IMPORTANT INFORMATION ABOUT THE PROPOSED TRANSACTION AND WHERE TO FIND IT

This communication does not constitute an offer to sell or the solicitation of an offer to buy any securities or a solicitation of any vote or approval. In connection with the proposed transaction, ICE intends to file with the SEC a registration statement on Form S-4, which will include a joint proxy statement/prospectus with respect to the proposed acquisition of NYSE Euronext. The final joint proxy statement/prospectus will be delivered to the stockholders of ICE and NYSE Euronext. INVESTORS AND SECURITY HOLDERS OF BOTH ICE AND NYSE EURONEXT ARE URGED TO READ THE JOINT PROXY STATEMENT/PROSPECTUS REGARDING THE PROPOSED TRANSACTION CAREFULLY AND IN ITS ENTIRETY, INCLUDING ANY DOCUMENTS


PREVIOUSLY FILED WITH THE SEC AND INCORPORATED BY REFERENCE INTO THE JOINT PROXY STATEMENT/PROSPECTUS, AS WELL AS ANY AMENDMENTS OR SUPPLEMENTS TO THOSE DOCUMENTS, WHEN IT BECOMES AVAILABLE BECAUSE IT WILL CONTAIN IMPORTANT INFORMATION REGARDING ICE, NYSE EURONEXT AND THE PROPOSED TRANSACTION. Investors and security holders will be able to obtain a free copy of the joint proxy statement/prospectus, as well as other filings containing information about ICE and NYSE Euronext, without charge, at the SEC’s website at http://www.sec.gov.

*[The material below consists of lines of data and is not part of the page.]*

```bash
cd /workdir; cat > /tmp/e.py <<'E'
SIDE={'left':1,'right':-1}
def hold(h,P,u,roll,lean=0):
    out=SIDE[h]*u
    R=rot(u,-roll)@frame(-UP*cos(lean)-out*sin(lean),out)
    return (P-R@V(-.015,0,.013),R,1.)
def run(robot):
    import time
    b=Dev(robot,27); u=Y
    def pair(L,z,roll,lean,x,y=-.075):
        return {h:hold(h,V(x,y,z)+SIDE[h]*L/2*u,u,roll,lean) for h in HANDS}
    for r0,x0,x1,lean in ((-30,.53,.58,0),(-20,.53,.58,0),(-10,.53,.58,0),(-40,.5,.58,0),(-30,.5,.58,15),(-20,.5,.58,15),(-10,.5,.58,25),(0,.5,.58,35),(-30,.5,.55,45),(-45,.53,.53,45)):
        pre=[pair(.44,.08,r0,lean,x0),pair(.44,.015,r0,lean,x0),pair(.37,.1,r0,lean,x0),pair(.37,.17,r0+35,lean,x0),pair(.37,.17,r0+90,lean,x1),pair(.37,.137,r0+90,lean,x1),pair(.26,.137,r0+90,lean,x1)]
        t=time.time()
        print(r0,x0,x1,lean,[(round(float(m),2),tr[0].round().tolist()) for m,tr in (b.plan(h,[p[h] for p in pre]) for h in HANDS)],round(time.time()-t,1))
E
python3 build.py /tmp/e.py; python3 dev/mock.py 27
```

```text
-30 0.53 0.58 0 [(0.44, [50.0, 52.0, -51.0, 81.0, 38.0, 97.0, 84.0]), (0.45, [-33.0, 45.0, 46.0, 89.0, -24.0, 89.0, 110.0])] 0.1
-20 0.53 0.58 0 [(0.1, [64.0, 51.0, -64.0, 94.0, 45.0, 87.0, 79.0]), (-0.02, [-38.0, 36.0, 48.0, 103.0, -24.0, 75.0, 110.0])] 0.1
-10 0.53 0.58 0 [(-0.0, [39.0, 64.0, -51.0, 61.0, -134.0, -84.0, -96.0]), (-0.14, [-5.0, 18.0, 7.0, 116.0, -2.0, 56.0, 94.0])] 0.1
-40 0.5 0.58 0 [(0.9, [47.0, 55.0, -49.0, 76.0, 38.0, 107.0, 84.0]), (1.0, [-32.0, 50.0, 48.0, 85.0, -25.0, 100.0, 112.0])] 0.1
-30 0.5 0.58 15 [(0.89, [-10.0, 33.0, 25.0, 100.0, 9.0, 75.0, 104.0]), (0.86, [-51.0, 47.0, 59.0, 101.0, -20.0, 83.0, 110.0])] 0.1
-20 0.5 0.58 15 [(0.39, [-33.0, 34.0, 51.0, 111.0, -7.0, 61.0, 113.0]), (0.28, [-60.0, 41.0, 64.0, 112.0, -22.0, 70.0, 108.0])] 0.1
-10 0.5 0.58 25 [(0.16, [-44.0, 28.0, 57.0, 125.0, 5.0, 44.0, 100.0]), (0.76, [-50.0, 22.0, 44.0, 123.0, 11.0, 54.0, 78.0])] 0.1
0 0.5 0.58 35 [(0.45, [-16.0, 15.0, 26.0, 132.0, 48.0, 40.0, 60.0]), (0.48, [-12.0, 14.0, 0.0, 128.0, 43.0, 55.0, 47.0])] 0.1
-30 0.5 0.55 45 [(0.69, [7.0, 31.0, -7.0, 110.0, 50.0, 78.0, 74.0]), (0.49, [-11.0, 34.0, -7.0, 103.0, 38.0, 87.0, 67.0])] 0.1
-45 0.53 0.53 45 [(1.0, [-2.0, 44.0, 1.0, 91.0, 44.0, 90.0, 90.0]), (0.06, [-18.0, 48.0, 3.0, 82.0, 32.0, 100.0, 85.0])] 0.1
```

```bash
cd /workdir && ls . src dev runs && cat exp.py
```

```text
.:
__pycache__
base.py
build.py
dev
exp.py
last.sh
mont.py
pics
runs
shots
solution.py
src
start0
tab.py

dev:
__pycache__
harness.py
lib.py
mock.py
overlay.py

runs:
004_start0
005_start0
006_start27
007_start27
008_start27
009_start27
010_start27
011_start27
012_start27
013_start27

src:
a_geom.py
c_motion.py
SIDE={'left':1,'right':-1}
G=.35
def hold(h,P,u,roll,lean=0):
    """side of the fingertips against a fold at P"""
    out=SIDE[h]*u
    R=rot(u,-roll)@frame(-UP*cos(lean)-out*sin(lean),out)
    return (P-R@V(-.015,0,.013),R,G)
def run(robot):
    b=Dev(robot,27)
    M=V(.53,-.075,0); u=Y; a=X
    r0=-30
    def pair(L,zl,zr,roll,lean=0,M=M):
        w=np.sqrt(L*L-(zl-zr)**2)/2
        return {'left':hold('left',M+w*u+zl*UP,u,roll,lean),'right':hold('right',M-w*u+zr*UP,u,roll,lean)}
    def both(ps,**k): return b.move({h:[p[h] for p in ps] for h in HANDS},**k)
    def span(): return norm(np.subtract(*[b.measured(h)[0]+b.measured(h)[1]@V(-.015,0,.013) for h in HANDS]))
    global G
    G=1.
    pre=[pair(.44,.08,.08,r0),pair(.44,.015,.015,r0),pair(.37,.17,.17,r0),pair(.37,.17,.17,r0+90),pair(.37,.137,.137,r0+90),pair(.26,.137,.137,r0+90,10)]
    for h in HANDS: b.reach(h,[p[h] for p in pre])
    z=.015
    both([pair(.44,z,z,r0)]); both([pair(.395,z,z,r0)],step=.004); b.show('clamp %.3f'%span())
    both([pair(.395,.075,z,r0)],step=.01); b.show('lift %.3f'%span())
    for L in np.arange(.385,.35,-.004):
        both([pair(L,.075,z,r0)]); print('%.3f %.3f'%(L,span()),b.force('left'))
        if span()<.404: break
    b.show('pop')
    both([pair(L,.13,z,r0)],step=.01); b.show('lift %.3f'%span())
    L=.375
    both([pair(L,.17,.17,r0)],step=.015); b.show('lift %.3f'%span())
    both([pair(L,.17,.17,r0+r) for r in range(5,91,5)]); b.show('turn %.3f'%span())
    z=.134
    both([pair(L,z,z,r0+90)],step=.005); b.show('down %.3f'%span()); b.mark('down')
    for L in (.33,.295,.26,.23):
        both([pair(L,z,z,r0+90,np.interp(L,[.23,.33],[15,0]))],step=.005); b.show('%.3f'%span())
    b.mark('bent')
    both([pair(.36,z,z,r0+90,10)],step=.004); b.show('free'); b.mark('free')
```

Investors may also obtain these documents, without charge, from ICE’s website at http://www.theice.com and from NYSE Euronext’s website at http://www.nyx.com.

PARTICIPANTS IN THE MERGER SOLICITATION

ICE, NYSE Euronext and their respective directors, executive officers and other members of management and employees may be deemed to be participants in the solicitation of proxies in respect of the transactions contemplated by the Merger Agreement.

You can find information about ICE and ICE’s directors and executive officers in ICE’s Annual Report on Form 10-K for the year ended December 31, 2011, as filed with the SEC on February 8, 2012, and ICE’s proxy statement for its 2012 annual meeting of stockholders, as filed with the SEC on March 30, 2012.

You can find information about NYSE Euronext and NYSE Euronext’s directors and executive officers in NYSE Euronext’s Annual Report on Form 10-K for the year ended December 31, 2011, as filed with the SEC on February 29, 2012, and NYSE Euronext’s proxy statement for its 2012 annual meeting of stockholders, filed with the SEC on March 26, 2012.

Additional information about the interests of potential participants will be included in the joint proxy statement/prospectuses, when it becomes available, and the other relevant documents filed by ICE and NYSE Euronext with the SEC.